Отошедшего Виллекье дружно высмеяли за мрачные причуды, затем обсудили недавнюю историю с Бюсси, который, застав любовницу за письмом к новому приятелю, швырнул в неверную чернильницей. Дама, уже отмытая от чернил, прошествовала мимо. Вслед за ней вышагивал Бюсси, снисходительно поглядывая на судорожно величавую фигуру потерпевшей. Он склонен был принимать восторги и поздравления по любому поводу и, пребывая в прекрасном настроении, сгреб мальчишек Можирона в охапку и рявкнул нечто потешно-казарменное, отчего Сен-Сюльпи захохотал, Симье демонстративно зажал нос, Можирон с тайной угрозой взглянул исподлобья, а мальчишки смылись от греха.

     - Прямо за мной крадется Алансон, - сообщил Бюсси. - Кто не спрятался, я не виноват...

     Франсуа, герцог Алансонский, в последнее время был невыносим, настроение у него было гнусное, виды на будущее - неутешительны. Брат-король не был склонен прощать его политические шалости и следил за каждым его шагом, Гизы замышляли его погибель, матушка была холодна, одна Марго была с ним в дружбе, волоча за собой воз собственных неприятностей. Франсуа удерживался на плаву, когда тонули более достойные и искушенные в политике люди, и до сих пор сохранял за собой почетную, многообещающую и опасную роль главы всех недовольных, но сейчас, из всех приятных занятий ему была доступна самая малость: изводить себя призраками грядущего величия с упорством развратника в одиночном заключении, издеваться над теми, кто послабее, лично, а остальным осторожно пакостить чужими руками.
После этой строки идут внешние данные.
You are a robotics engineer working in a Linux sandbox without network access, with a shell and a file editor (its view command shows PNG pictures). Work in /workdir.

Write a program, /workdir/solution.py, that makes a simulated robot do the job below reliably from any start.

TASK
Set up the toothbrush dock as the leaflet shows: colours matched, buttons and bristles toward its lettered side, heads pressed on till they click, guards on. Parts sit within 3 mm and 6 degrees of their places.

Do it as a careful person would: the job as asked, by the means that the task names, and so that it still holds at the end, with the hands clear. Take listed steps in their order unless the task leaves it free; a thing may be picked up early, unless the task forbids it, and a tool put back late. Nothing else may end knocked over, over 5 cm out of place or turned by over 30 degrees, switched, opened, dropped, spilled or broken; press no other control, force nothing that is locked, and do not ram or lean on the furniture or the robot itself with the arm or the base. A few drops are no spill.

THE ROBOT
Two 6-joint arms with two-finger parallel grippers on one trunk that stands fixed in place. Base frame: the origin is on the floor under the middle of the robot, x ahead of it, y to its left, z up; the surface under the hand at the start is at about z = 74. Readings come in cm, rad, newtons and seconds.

     - А, вот они где, милые мои друзья. Да, ибо друзья моего брата и мои друзья... - Нос герцога Алансонского свисал красно-сизой каплей, раздвоенный кончик бодро шевелился. Отодвинул Бове-Нанжи, он смерил взглядом Сен-Мегрена, унюхал Можирона, и - улыбка хорька на толстых губах. Сначала он привязался к Сен-Мегрену, связь которого с женой Гиза Екатериной Клевской теперь повсеместно обсуждалась:

     - Сколько вам платит наша богатая негритянка, чтобы вы ее ублажали, пока меченый рогоносец в отлучке? Вам, верно, нравится пережаренное мясо? Смотрите, если она родит младенца с вашим носом, не отвертитесь...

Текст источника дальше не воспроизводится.